In the new world order after the Second World War, the Board went through a period of unprecedented expansion in the number of organisms it created, the number of collaborators it had, the number of papers it published, the diversity of scientific areas and activities it developed, which stretched from the 'natural sciences of classification and prospection' to agrarian sciences, fishing and fisheries sciences, social and political sciences, history and ecology.15 From 1946 to 1971, 61 new entities were created, of which two were Institutes of Scientific Research, one in Luanda, Angola, and the other in Lourenço Marques, Mozambique, along with five commissions, 16 centers, 26 missions, 11 brigades and one museum (the Museum of Overseas Ethnology, based in Lisbon). Additionally, the Board formed scientific centers, laboratories and other research units, many of which were actually housed in higher education and research institutions in Portugal.
There was an equally significant reinforcement in terms of public investments.16 The financing of the Board - its entities, activities and researchers - came from Portugal, via the State budget, and from the colonies' respective budgets. However, the greatest share came from the colonies, especially Angola, followed by Mozambique.
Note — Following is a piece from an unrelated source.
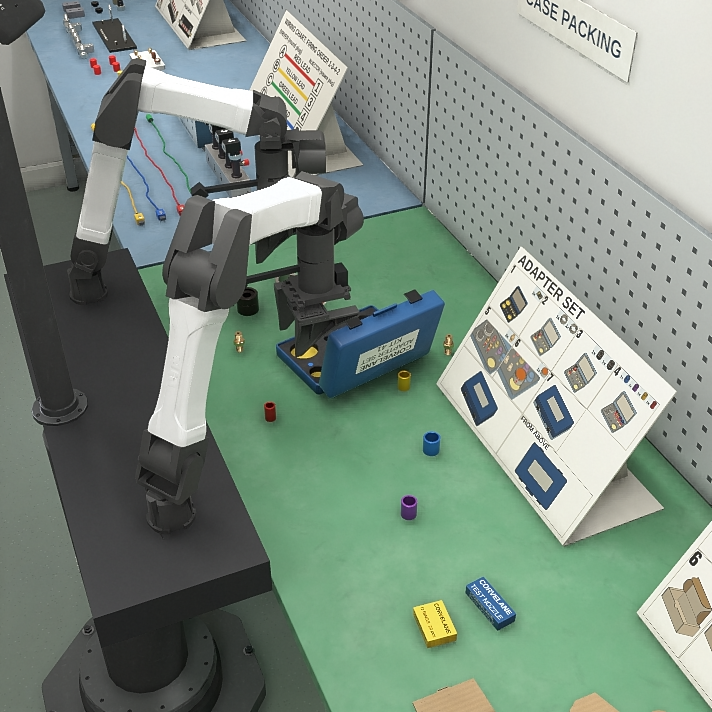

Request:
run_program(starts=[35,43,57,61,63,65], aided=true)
This new phase of the Board's existence was closely related to the need to have scientific bases for the developmentalist policies that the Estado Novo designed for its colonies in the 1950's-1960's. The old argument about the "white man's burden", the "civilizing mission" and the education and elevation of indigenous people by work, which effectively shrouded the predatory economic exploitation of the colonies' resources and peoples for Portugal's own benefit, gave way to the ideal of the economic development of African territories and peoples supported by increased public and private investments. The new idea gained ground to justify interventionist state policies in colonized regions and as a device for reinforcing and (re)legitimizing Portuguese sovereignty. This situation was not unique to Portugal. In fact, it was following - some years later and with less voluminous investments - a movement already seen amongst the other European colonial powers.17 The boost that colonial studies had in Britain, France and Belgium after the First World War had not been mirrored in Portugal. Although their importance was recognized and restated in colonial forums (Geography Society of Lisbon, colonial congresses, etc.), it was only in the 1950's that Portugal started to live up to the "second colonial occupation", a concept initially coined to analyze the British empire after the Second World War (Low, Lonsdale, 1976).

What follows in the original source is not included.